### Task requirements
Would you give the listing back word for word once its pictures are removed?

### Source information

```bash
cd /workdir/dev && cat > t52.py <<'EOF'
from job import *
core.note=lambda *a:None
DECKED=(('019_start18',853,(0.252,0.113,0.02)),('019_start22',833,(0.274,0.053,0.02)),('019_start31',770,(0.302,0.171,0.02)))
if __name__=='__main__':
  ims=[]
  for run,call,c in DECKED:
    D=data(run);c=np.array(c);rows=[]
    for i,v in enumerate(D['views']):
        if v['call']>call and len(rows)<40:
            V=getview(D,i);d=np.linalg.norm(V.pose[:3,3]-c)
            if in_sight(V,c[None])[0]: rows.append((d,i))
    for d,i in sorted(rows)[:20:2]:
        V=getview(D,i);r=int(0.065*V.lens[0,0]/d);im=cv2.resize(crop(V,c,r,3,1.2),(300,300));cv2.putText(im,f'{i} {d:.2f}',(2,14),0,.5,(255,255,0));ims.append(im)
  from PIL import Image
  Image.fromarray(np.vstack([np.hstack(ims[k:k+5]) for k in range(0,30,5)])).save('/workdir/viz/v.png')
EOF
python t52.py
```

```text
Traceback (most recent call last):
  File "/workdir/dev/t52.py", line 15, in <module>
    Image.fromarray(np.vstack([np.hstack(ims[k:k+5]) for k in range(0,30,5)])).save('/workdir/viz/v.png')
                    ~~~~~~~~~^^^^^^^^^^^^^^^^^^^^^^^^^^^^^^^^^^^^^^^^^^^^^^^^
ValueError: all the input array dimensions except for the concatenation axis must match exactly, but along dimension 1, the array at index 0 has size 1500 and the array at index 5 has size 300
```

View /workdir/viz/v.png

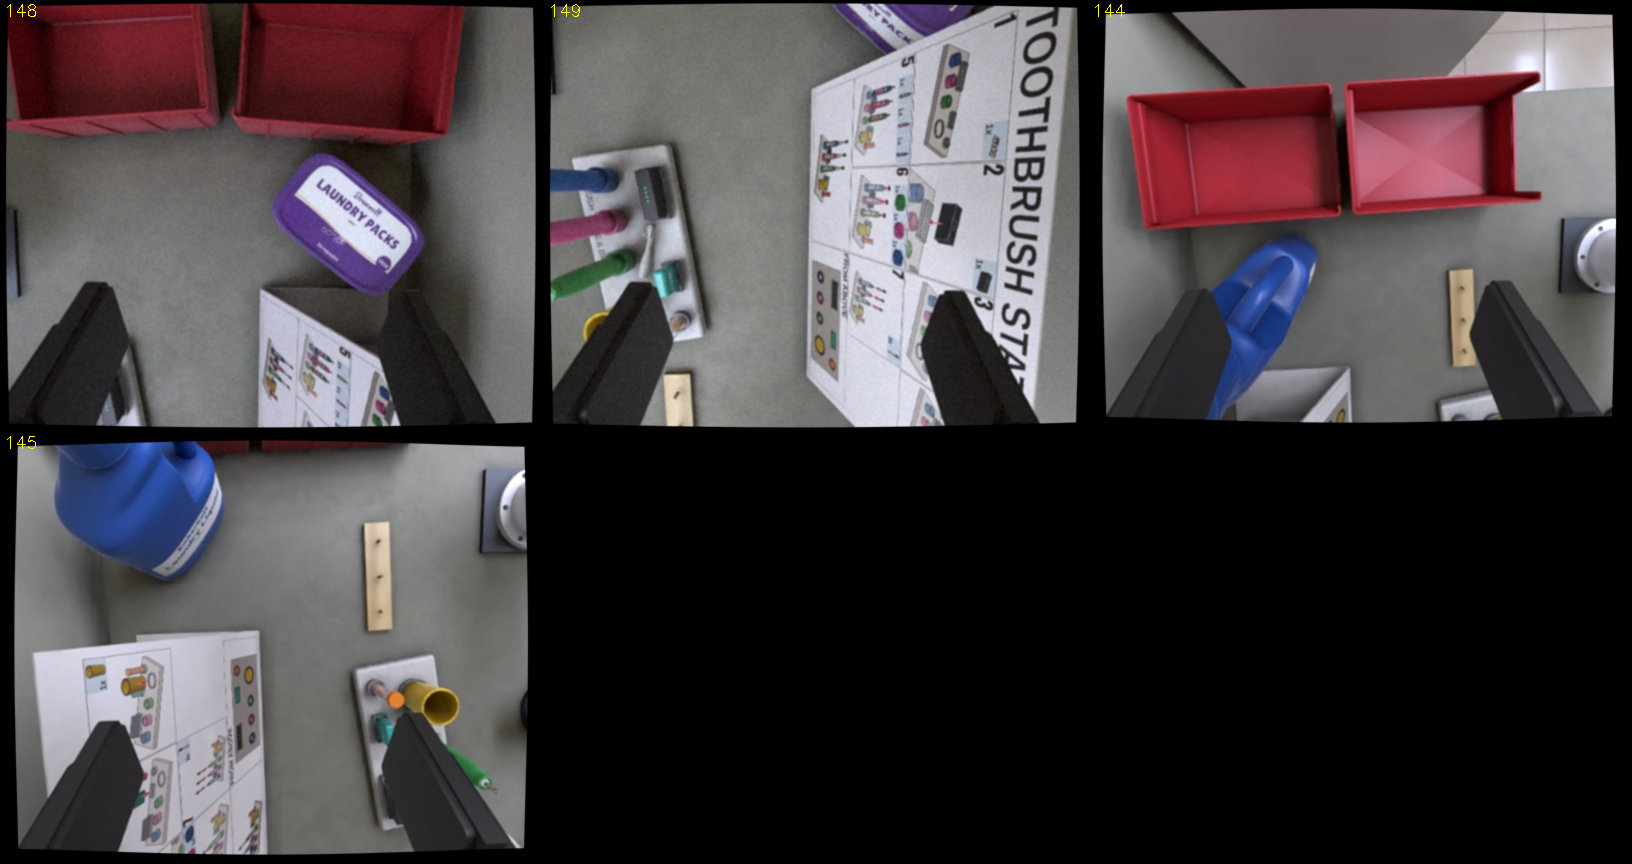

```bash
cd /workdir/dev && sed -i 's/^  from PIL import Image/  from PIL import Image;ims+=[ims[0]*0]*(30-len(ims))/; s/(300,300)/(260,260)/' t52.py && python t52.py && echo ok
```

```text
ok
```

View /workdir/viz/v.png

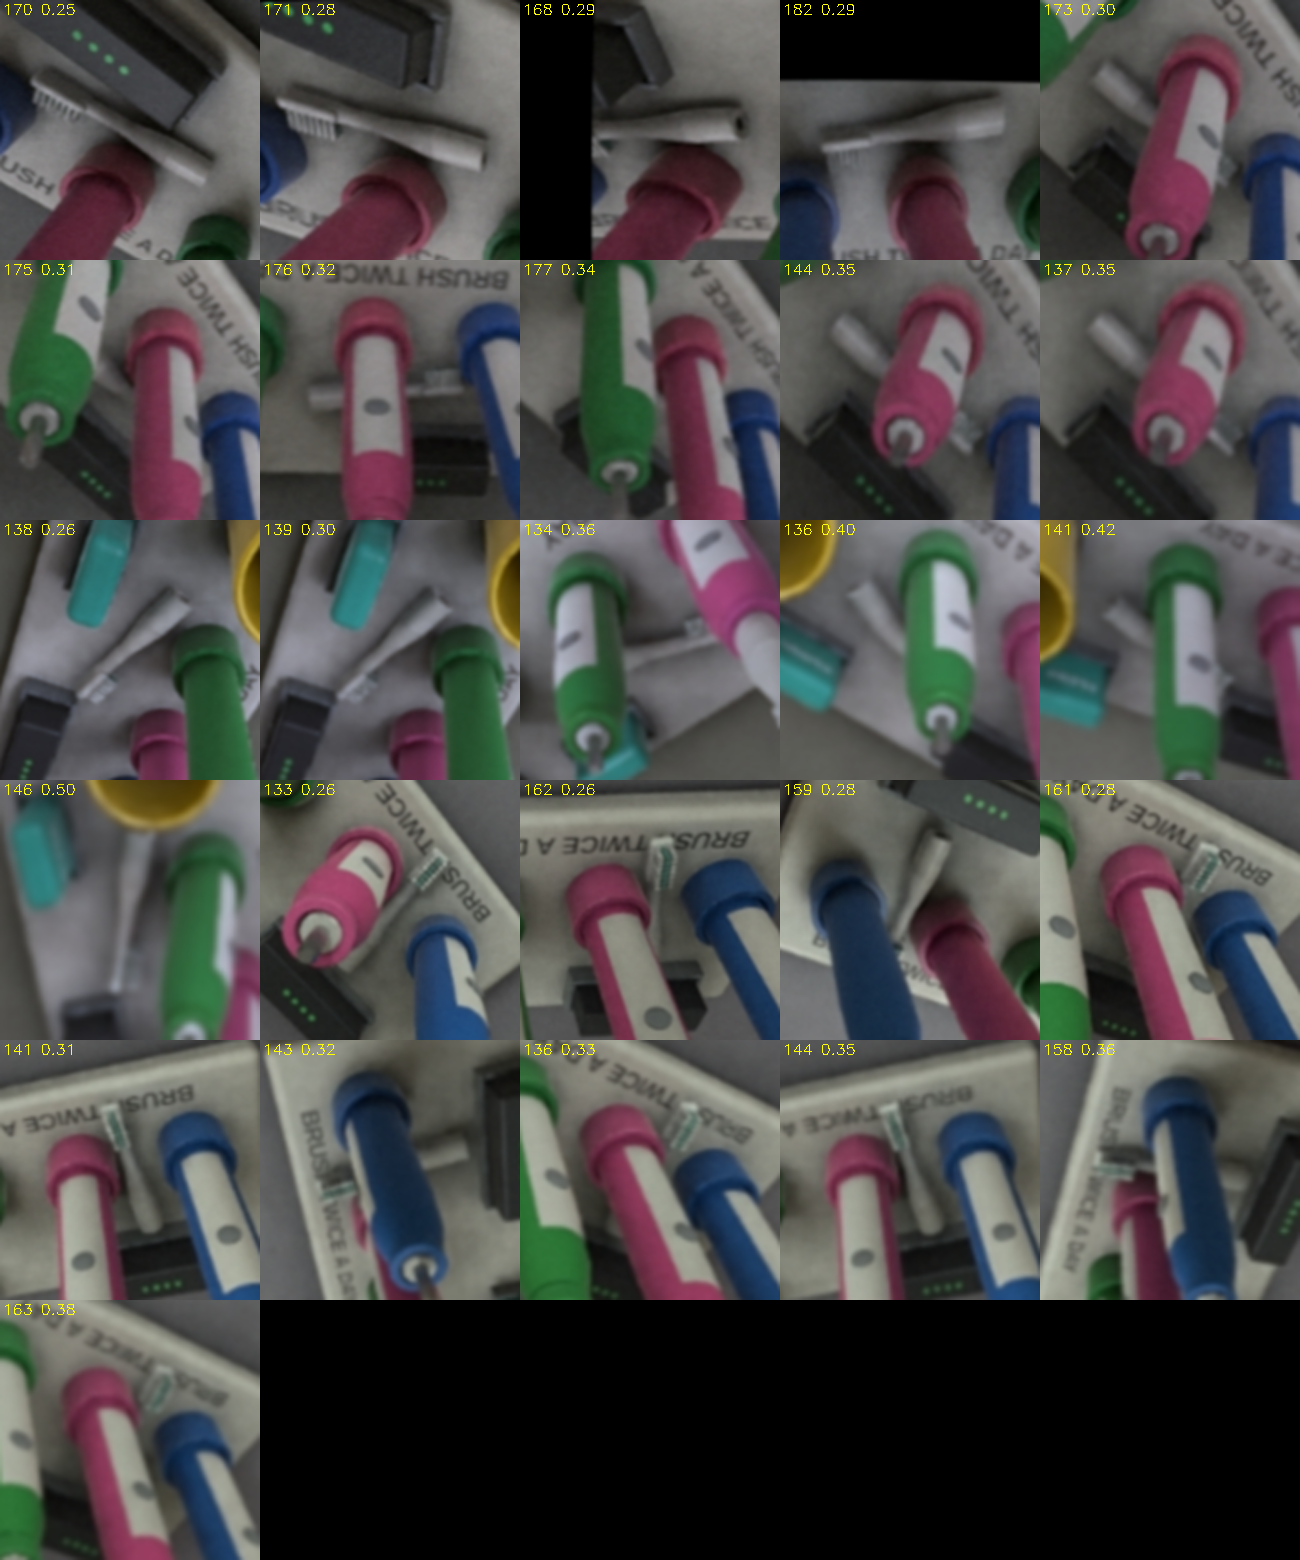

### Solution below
```bash
cd /workdir/dev && cat > t52.py <<'EOF'
from job import *
core.note=lambda *a:None
DECKED=(('019_start18',853,(0.252,0.113,0.02)),('019_start22',833,(0.274,0.053,0.02)),('019_start31',770,(0.302,0.171,0.02)))
if __name__=='__main__':
  ims=[]
  for run,call,c in DECKED:
    D=data(run);c=np.array(c);rows=[]
    for i,v in enumerate(D['views']):
        if v['call']>call and len(rows)<40:
            V=getview(D,i);d=np.linalg.norm(V.pose[:3,3]-c)
            if in_sight(V,c[None])[0]: rows.append((d,i))
    for d,i in sorted(rows)[:20:2]:
        V=getview(D,i);r=int(0.065*V.lens[0,0]/d);im=cv2.resize(crop(V,c,r,3,1.2),(300,300));cv2.putText(im,f'{i} {d:.2f}',(2,14),0,.5,(255,255,0));ims.append(im)
  from PIL import Image
  Image.fromarray(np.vstack([np.hstack(ims[k:k+5]) for k in range(0,30,5)])).save('/workdir/viz/v.png')
EOF
python t52.py
```

```text
Traceback (most recent call last):
  File "/workdir/dev/t52.py", line 15, in <module>
    Image.fromarray(np.vstack([np.hstack(ims[k:k+5]) for k in range(0,30,5)])).save('/workdir/viz/v.png')
                    ~~~~~~~~~^^^^^^^^^^^^^^^^^^^^^^^^^^^^^^^^^^^^^^^^^^^^^^^^
ValueError: all the input array dimensions except for the concatenation axis must match exactly, but along dimension 1, the array at index 0 has size 1500 and the array at index 5 has size 300
```

View /workdir/viz/v.png


```bash
cd /workdir/dev && sed -i 's/^  from PIL import Image/  from PIL import Image;ims+=[ims[0]*0]*(30-len(ims))/; s/(300,300)/(260,260)/' t52.py && python t52.py && echo ok
```

```text
ok
```

View /workdir/viz/v.png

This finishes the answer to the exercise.